Labour MPs Fail To Tackle David Cameron During Phone Hacking Debate

Parliamentary Sketch: Limping Off For The Summer

Maybe they're tired and secretly wanted to go home yesterday, but Labour MPs were surprisingly subdued at today's emergency debate on phone hacking. The consensus at Westminster is that Ed Miliband failed to land serious blows on the prime minister, and in general, today's recall of parliament felt like a bit of an anti-climax.

MPs started out nonplussed with David Cameron's lineup of the great and the good, who will assist Lord Justice Leveson in his phone hacking inquiry. There were some stifled groans at the prospect of hearing even more of Shami Chakrabati, and there was faint surprise at the mention of Elinor Goodman, the former Channel 4 political editor. MPs were more enthused at the veteran political reporter George Jones.

Ed Miliband's best line was when he accused Cameron of being "compromised by Mr Coulson, hamstrung by a conflict of interest". That got a big cheer but most of Ed Miliband's long-winded series of stabs in the dark failed to rouse the troops.

By contrast the Tories, three-line whipped into attending the debate, were noisy and determined to get behind their wounded leader. Cameron told MPs: "You live, you learn, and believe me, I have learnt".

Cameron has changed his tone regarding Andy Coulson in recent days. Last week he was palpably angry with his former head of communications, this week the PM chose to reveal himself as bruised and hurt, but determined to get over it, and stop it from happening again.

This made it tough for Ed Miliband to find the appropriate responding tone, and he didn't cut it. Miliband called it a "catastrophic error of judgement" but there was a whiff of the ignoble about it - when someone's apologised and appears chastened it doesn't entirely work just to carry on with the invective.

Veteran Labour MP Dennis Skinner was more probing. He asked the prime minister whether he'd ever discussed the BSkyB takeover with people at News International. Cameron could only reply: "I never had one inappropriate conversation", and Labour MPs loved that.

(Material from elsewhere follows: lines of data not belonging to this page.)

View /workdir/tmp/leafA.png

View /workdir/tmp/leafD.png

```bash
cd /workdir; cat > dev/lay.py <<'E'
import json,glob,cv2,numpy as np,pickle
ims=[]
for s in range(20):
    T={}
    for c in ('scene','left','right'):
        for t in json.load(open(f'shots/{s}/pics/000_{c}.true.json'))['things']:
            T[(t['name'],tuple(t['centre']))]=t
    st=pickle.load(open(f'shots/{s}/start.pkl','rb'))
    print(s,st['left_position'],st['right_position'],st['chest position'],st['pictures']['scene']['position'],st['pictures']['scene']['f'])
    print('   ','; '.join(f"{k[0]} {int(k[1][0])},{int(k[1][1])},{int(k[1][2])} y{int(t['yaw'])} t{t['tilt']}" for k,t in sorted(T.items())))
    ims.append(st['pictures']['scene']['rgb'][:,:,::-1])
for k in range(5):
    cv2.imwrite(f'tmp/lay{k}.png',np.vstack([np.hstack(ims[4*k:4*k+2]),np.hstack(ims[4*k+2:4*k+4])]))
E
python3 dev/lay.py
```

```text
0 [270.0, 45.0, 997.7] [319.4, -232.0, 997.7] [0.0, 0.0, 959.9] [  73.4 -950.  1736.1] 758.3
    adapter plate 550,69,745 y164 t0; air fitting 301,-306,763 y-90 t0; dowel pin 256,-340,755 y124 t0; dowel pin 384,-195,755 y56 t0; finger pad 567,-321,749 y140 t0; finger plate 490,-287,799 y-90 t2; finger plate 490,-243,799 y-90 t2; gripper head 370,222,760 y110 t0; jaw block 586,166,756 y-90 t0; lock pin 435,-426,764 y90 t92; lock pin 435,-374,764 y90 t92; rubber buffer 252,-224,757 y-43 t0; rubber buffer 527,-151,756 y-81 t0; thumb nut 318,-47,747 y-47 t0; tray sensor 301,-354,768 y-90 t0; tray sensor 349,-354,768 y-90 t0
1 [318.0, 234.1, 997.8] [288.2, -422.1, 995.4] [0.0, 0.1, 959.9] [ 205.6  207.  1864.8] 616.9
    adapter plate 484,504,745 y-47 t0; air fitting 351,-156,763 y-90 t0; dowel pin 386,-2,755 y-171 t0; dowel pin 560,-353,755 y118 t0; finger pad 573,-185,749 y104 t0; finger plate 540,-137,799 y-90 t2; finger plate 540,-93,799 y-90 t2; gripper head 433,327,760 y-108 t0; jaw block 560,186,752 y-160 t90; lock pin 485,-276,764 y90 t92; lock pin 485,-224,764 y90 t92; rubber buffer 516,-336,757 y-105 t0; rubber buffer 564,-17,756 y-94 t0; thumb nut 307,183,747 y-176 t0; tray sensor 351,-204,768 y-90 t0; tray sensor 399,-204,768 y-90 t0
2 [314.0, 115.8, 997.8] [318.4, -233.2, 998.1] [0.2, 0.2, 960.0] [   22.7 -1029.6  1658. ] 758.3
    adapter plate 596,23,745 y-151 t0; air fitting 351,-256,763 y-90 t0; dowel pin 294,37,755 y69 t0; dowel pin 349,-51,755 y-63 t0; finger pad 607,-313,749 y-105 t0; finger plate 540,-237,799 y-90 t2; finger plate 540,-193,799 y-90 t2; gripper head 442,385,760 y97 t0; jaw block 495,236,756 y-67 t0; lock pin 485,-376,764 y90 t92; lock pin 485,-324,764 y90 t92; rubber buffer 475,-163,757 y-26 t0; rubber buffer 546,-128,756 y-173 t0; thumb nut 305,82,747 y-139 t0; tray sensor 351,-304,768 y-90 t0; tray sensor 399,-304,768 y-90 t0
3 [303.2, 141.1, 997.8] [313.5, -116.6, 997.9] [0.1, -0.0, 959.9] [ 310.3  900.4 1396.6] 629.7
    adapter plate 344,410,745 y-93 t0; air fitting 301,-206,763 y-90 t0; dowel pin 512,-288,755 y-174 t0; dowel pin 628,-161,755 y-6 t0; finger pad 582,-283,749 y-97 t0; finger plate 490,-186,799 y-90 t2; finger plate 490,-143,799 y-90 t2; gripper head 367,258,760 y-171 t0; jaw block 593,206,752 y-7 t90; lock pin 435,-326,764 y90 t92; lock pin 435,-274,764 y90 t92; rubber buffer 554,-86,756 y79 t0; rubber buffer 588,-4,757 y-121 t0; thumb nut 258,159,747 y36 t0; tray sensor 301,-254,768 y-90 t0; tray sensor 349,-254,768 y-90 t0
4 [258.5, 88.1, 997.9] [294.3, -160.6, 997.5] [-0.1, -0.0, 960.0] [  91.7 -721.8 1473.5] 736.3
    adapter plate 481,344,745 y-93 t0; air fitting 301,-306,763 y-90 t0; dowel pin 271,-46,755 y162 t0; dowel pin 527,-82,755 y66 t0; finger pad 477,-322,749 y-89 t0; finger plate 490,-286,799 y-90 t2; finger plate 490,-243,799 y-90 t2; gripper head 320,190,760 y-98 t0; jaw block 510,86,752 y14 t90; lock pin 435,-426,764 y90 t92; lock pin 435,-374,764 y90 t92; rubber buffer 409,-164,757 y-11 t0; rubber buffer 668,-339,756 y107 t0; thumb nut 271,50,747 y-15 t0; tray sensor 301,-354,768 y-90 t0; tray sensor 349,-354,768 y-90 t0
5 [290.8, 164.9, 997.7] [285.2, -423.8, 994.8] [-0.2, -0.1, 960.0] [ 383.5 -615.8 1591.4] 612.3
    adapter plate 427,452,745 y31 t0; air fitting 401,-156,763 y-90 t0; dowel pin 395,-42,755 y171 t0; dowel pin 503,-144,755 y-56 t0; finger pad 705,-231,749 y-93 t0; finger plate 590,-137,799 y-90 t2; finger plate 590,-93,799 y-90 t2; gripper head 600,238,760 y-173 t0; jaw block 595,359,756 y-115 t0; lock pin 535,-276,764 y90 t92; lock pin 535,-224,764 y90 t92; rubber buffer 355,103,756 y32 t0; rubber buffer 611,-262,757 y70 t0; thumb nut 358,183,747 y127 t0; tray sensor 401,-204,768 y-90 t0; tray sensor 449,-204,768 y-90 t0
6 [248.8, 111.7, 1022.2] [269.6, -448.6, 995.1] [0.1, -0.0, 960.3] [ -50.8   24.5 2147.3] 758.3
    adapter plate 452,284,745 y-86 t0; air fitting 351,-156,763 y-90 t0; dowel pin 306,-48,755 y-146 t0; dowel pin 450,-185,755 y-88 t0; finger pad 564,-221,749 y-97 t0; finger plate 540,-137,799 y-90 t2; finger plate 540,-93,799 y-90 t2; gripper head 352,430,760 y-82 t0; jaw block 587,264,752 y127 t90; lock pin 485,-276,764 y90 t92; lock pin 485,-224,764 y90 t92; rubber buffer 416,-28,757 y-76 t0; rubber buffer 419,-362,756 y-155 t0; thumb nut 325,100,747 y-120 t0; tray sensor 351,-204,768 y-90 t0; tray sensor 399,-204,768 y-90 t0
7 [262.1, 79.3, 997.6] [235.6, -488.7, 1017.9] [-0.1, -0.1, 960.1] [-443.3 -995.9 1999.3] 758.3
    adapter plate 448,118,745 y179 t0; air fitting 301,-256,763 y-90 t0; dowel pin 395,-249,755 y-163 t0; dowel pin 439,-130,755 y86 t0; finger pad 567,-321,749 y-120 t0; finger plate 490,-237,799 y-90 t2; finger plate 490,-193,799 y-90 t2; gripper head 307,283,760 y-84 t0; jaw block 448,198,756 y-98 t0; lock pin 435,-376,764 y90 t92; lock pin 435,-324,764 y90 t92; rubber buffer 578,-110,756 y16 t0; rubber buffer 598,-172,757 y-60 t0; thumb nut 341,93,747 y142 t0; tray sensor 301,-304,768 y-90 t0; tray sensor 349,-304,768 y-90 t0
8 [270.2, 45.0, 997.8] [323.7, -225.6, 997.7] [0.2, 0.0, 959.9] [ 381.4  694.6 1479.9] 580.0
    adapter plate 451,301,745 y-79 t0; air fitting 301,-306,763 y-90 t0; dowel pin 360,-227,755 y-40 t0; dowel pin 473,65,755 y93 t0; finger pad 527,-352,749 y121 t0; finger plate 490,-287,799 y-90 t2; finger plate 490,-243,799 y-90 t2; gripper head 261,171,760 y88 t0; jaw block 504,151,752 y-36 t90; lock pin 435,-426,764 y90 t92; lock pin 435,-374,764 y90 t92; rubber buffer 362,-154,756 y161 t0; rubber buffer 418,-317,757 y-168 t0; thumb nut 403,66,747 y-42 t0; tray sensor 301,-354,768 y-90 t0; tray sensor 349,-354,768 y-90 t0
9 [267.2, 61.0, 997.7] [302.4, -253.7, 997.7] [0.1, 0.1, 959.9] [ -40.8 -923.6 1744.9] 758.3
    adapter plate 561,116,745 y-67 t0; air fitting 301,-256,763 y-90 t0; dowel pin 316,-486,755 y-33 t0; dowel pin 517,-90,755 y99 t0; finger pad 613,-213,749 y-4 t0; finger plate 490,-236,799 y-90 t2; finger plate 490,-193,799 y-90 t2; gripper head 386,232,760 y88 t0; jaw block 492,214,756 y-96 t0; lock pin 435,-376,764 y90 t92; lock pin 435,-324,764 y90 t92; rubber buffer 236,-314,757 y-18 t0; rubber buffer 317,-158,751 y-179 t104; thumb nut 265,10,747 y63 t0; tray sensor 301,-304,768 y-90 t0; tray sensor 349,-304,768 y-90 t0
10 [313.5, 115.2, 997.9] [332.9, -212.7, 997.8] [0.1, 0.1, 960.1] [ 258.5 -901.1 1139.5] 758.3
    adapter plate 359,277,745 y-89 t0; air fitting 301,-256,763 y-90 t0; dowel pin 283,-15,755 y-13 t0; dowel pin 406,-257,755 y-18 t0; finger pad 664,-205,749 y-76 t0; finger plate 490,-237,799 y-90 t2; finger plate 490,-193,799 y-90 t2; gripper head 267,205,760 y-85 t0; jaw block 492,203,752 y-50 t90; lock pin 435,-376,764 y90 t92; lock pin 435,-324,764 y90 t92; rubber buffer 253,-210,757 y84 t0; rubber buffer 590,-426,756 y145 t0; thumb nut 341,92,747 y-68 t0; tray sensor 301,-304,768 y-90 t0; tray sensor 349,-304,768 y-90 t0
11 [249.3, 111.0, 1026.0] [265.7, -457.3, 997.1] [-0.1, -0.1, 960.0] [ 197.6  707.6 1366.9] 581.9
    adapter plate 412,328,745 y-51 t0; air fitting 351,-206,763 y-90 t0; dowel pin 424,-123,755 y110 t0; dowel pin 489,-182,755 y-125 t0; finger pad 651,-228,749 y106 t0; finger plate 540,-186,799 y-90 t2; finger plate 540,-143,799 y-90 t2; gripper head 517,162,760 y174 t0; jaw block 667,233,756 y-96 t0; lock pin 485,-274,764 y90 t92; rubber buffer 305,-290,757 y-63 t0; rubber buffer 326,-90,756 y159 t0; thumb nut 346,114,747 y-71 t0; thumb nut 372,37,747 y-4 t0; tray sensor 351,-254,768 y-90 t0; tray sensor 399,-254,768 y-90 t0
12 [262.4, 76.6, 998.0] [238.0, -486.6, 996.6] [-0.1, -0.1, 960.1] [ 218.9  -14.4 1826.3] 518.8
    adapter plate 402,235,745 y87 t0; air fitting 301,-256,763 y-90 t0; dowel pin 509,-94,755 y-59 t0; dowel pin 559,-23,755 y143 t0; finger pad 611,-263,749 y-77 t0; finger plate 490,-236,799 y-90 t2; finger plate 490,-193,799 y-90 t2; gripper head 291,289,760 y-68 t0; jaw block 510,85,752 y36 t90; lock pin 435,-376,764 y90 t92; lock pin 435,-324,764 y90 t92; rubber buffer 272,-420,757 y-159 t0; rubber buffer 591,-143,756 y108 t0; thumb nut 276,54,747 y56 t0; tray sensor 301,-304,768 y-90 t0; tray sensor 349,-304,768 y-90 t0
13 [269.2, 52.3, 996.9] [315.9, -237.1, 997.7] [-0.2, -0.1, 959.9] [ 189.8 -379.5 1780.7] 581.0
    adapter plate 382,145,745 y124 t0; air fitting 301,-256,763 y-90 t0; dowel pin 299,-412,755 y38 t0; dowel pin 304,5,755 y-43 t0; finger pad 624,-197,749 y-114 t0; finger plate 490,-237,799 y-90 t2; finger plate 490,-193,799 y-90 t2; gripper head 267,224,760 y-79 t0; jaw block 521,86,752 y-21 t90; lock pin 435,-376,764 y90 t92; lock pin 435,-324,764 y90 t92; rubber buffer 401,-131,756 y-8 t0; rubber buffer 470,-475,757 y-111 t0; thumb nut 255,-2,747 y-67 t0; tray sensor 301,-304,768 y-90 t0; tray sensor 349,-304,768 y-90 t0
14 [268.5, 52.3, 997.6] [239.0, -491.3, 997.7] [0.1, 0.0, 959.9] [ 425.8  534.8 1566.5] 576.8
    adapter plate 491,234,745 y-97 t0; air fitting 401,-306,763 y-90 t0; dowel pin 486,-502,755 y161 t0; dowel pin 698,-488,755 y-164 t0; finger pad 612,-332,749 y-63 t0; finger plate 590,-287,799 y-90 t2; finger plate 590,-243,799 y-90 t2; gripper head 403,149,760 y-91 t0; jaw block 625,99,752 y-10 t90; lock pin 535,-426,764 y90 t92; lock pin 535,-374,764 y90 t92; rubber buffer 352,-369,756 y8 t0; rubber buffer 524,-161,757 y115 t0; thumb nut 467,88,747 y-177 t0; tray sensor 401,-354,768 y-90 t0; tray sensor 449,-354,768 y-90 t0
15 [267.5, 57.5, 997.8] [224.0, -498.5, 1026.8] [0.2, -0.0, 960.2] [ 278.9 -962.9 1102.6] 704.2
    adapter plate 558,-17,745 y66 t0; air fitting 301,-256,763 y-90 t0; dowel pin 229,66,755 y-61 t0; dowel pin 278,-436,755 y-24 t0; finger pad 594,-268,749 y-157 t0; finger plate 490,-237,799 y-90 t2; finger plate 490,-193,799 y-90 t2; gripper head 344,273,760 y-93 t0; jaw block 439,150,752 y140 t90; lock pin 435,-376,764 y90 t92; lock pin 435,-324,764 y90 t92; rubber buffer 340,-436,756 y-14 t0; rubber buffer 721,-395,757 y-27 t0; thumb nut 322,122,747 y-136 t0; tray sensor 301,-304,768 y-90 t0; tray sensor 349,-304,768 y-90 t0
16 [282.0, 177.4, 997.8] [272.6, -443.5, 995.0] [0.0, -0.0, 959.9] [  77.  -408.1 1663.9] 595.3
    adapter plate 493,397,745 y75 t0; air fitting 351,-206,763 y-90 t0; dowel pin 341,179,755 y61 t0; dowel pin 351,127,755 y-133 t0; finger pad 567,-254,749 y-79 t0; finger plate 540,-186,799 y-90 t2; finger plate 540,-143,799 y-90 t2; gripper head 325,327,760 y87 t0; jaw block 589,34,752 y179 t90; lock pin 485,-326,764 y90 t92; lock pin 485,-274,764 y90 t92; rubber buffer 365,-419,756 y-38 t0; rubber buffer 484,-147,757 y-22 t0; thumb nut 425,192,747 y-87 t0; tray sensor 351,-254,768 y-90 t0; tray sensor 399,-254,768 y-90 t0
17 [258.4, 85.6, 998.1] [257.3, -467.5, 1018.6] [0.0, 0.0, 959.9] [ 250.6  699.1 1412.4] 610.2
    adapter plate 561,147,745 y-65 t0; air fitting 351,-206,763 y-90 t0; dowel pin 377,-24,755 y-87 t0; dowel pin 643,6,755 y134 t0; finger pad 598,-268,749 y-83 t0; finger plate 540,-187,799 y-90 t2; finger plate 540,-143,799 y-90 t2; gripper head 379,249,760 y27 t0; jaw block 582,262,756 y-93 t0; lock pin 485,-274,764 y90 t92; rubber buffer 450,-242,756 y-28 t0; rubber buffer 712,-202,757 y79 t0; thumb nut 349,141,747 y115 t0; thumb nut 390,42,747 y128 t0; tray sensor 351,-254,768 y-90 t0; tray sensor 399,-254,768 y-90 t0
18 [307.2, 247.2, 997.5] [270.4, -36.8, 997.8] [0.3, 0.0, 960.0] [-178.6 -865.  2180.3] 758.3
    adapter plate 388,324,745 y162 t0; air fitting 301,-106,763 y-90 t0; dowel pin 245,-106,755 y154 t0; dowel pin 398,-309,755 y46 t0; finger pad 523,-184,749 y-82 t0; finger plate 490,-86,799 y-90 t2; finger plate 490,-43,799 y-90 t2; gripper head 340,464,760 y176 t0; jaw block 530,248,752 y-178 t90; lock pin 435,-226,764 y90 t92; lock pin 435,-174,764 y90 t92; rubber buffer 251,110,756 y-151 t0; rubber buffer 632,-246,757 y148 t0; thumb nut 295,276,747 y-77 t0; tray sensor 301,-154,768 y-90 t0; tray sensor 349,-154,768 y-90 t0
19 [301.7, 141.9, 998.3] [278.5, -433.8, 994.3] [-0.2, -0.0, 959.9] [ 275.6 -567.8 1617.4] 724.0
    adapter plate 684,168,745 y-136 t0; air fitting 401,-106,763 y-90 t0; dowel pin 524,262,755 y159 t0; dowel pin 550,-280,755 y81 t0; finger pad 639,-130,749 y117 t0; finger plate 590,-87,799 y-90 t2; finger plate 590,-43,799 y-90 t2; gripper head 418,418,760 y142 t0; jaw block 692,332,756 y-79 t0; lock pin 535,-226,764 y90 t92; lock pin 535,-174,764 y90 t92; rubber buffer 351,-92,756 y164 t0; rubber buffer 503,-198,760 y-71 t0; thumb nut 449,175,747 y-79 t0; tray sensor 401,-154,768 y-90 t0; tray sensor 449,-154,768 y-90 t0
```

David Cameron mentioned Ed Milband's press man Tom Baldwin a few times, that always pleases his backbenchers. But many are wondering where Cameron's going with this. If the Tories have something on Baldwin, wouldn't they have released it by now to take the heat off their own boss?

Tom Watson, Keith Vaz and John Whittingdale were all given cross-party cheers when they spoke, as was Tory Nicola Blackwood, who shone during yesterday's Home Affairs Committee grilling of senior Metropolitan police staff.

Yet some MPs on the Culture Committee privately feel they let the Murdochs run rings around them yesterday afternoon. There's a sense that by the end of yesterday afternoon James Murdoch had some of them eating out of his hands.

There are questions about whether MPs on the committee really got their ducks in a row before the session started. Were their questions asked in an organised manner, or did some members exercise a bit of self-flattery, knowing every English language TV news channel was carrying their evidence?

As Rupert Murdoch's Gulfstream took off from Luton, MPs were finishing off urgent business and thinking about leaving the building. Most of them are shattered after a demanding few weeks, half of which have been spent trying to keep up with a monster of a news story which changes every hour. They liked "hackgate" when it started, because finally the journalists were even further in the gutter than MPs, but now they're sick of it.

They're aware that Cameron has created a beast of an inquiry in response, and they're going to spend much of the next 12 months fielding questions about it. Many will spend the next six weeks wishing the whole thing would just go away.